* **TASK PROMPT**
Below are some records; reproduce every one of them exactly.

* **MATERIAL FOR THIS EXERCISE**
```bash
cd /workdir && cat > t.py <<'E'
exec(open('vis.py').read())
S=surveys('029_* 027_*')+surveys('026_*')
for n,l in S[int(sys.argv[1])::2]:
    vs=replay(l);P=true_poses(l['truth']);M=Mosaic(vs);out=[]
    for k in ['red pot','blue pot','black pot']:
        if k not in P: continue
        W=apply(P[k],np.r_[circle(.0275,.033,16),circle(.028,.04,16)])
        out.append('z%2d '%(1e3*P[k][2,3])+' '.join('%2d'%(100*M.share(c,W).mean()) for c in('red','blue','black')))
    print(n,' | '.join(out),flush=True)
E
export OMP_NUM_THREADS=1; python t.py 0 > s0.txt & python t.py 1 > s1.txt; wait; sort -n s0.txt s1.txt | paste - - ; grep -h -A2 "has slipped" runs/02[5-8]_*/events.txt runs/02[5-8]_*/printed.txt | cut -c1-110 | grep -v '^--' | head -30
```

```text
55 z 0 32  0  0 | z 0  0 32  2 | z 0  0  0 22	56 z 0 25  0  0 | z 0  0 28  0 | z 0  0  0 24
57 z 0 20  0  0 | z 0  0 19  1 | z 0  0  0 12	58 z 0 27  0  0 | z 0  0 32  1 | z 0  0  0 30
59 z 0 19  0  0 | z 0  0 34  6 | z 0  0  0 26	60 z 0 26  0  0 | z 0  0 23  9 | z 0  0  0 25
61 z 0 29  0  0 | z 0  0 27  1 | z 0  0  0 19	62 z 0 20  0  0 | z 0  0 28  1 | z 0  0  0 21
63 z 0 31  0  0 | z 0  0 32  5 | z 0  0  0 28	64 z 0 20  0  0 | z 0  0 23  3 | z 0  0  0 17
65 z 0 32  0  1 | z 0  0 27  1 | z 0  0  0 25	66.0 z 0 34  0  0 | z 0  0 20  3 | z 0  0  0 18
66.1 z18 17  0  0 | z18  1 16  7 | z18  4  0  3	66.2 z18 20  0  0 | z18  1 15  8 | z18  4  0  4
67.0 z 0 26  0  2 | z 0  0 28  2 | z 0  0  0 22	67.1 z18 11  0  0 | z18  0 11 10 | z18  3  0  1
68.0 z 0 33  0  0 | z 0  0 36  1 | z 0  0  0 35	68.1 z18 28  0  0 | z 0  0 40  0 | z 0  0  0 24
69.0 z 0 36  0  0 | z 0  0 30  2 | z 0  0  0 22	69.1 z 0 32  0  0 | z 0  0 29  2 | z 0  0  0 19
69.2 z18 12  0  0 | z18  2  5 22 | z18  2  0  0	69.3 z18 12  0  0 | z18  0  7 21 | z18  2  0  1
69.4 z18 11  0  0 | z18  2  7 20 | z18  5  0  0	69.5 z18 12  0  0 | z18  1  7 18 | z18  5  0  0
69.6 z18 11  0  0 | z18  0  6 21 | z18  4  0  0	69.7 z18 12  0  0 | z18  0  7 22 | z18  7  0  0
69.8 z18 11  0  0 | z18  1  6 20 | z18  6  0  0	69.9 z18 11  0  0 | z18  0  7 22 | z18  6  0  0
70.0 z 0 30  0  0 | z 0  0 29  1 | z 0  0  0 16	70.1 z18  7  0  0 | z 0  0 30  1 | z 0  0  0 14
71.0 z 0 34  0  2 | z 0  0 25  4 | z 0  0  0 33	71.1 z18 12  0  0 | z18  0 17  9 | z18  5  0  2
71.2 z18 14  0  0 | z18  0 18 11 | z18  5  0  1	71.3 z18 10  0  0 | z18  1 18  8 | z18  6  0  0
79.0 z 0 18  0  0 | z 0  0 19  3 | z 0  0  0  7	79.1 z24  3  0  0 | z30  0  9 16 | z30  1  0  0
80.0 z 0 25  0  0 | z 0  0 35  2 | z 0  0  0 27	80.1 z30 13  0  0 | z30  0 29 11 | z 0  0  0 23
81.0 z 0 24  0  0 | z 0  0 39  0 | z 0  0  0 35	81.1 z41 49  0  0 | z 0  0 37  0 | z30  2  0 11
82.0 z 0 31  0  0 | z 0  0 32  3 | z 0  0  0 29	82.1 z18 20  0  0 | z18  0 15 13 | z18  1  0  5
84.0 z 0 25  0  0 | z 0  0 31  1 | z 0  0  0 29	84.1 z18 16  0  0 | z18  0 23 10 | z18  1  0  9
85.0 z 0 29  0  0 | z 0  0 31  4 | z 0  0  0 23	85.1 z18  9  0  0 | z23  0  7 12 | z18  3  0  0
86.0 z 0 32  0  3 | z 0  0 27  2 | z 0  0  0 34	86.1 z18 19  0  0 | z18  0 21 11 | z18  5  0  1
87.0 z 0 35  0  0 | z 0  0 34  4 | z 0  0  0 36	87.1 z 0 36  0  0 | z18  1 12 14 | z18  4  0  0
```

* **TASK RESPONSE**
```bash
cd /workdir && cat > t.py <<'E'
exec(open('vis.py').read())
S=surveys('029_* 027_*')+surveys('026_*')
for n,l in S[int(sys.argv[1])::2]:
    vs=replay(l);P=true_poses(l['truth']);M=Mosaic(vs);out=[]
    for k in ['red pot','blue pot','black pot']:
        if k not in P: continue
        W=apply(P[k],np.r_[circle(.0275,.033,16),circle(.028,.04,16)])
        out.append('z%2d '%(1e3*P[k][2,3])+' '.join('%2d'%(100*M.share(c,W).mean()) for c in('red','blue','black')))
    print(n,' | '.join(out),flush=True)
E
export OMP_NUM_THREADS=1; python t.py 0 > s0.txt & python t.py 1 > s1.txt; wait; sort -n s0.txt s1.txt | paste - - ; grep -h -A2 "has slipped" runs/02[5-8]_*/events.txt runs/02[5-8]_*/printed.txt | cut -c1-110 | grep -v '^--' | head -30
```

```text
55 z 0 32  0  0 | z 0  0 32  2 | z 0  0  0 22	56 z 0 25  0  0 | z 0  0 28  0 | z 0  0  0 24
57 z 0 20  0  0 | z 0  0 19  1 | z 0  0  0 12	58 z 0 27  0  0 | z 0  0 32  1 | z 0  0  0 30
59 z 0 19  0  0 | z 0  0 34  6 | z 0  0  0 26	60 z 0 26  0  0 | z 0  0 23  9 | z 0  0  0 25
61 z 0 29  0  0 | z 0  0 27  1 | z 0  0  0 19	62 z 0 20  0  0 | z 0  0 28  1 | z 0  0  0 21
63 z 0 31  0  0 | z 0  0 32  5 | z 0  0  0 28	64 z 0 20  0  0 | z 0  0 23  3 | z 0  0  0 17
65 z 0 32  0  1 | z 0  0 27  1 | z 0  0  0 25	66.0 z 0 34  0  0 | z 0  0 20  3 | z 0  0  0 18
66.1 z18 17  0  0 | z18  1 16  7 | z18  4  0  3	66.2 z18 20  0  0 | z18  1 15  8 | z18  4  0  4
67.0 z 0 26  0  2 | z 0  0 28  2 | z 0  0  0 22	67.1 z18 11  0  0 | z18  0 11 10 | z18  3  0  1
68.0 z 0 33  0  0 | z 0  0 36  1 | z 0  0  0 35	68.1 z18 28  0  0 | z 0  0 40  0 | z 0  0  0 24
69.0 z 0 36  0  0 | z 0  0 30  2 | z 0  0  0 22	69.1 z 0 32  0  0 | z 0  0 29  2 | z 0  0  0 19
69.2 z18 12  0  0 | z18  2  5 22 | z18  2  0  0	69.3 z18 12  0  0 | z18  0  7 21 | z18  2  0  1
69.4 z18 11  0  0 | z18  2  7 20 | z18  5  0  0	69.5 z18 12  0  0 | z18  1  7 18 | z18  5  0  0
69.6 z18 11  0  0 | z18  0  6 21 | z18  4  0  0	69.7 z18 12  0  0 | z18  0  7 22 | z18  7  0  0
69.8 z18 11  0  0 | z18  1  6 20 | z18  6  0  0	69.9 z18 11  0  0 | z18  0  7 22 | z18  6  0  0
70.0 z 0 30  0  0 | z 0  0 29  1 | z 0  0  0 16	70.1 z18  7  0  0 | z 0  0 30  1 | z 0  0  0 14
71.0 z 0 34  0  2 | z 0  0 25  4 | z 0  0  0 33	71.1 z18 12  0  0 | z18  0 17  9 | z18  5  0  2
71.2 z18 14  0  0 | z18  0 18 11 | z18  5  0  1	71.3 z18 10  0  0 | z18  1 18  8 | z18  6  0  0
79.0 z 0 18  0  0 | z 0  0 19  3 | z 0  0  0  7	79.1 z24  3  0  0 | z30  0  9 16 | z30  1  0  0
80.0 z 0 25  0  0 | z 0  0 35  2 | z 0  0  0 27	80.1 z30 13  0  0 | z30  0 29 11 | z 0  0  0 23
81.0 z 0 24  0  0 | z 0  0 39  0 | z 0  0  0 35	81.1 z41 49  0  0 | z 0  0 37  0 | z30  2  0 11
82.0 z 0 31  0  0 | z 0  0 32  3 | z 0  0  0 29	82.1 z18 20  0  0 | z18  0 15 13 | z18  1  0  5
84.0 z 0 25  0  0 | z 0  0 31  1 | z 0  0  0 29	84.1 z18 16  0  0 | z18  0 23 10 | z18  1  0  9
85.0 z 0 29  0  0 | z 0  0 31  4 | z 0  0  0 23	85.1 z18  9  0  0 | z23  0  7 12 | z18  3  0  0
86.0 z 0 32  0  3 | z 0  0 27  2 | z 0  0  0 34	86.1 z18 19  0  0 | z18  0 21 11 | z18  5  0  1
87.0 z 0 35  0  0 | z 0  0 34  4 | z 0  0  0 36	87.1 z 0 36  0  0 | z18  1 12 14 | z18  4  0  0
```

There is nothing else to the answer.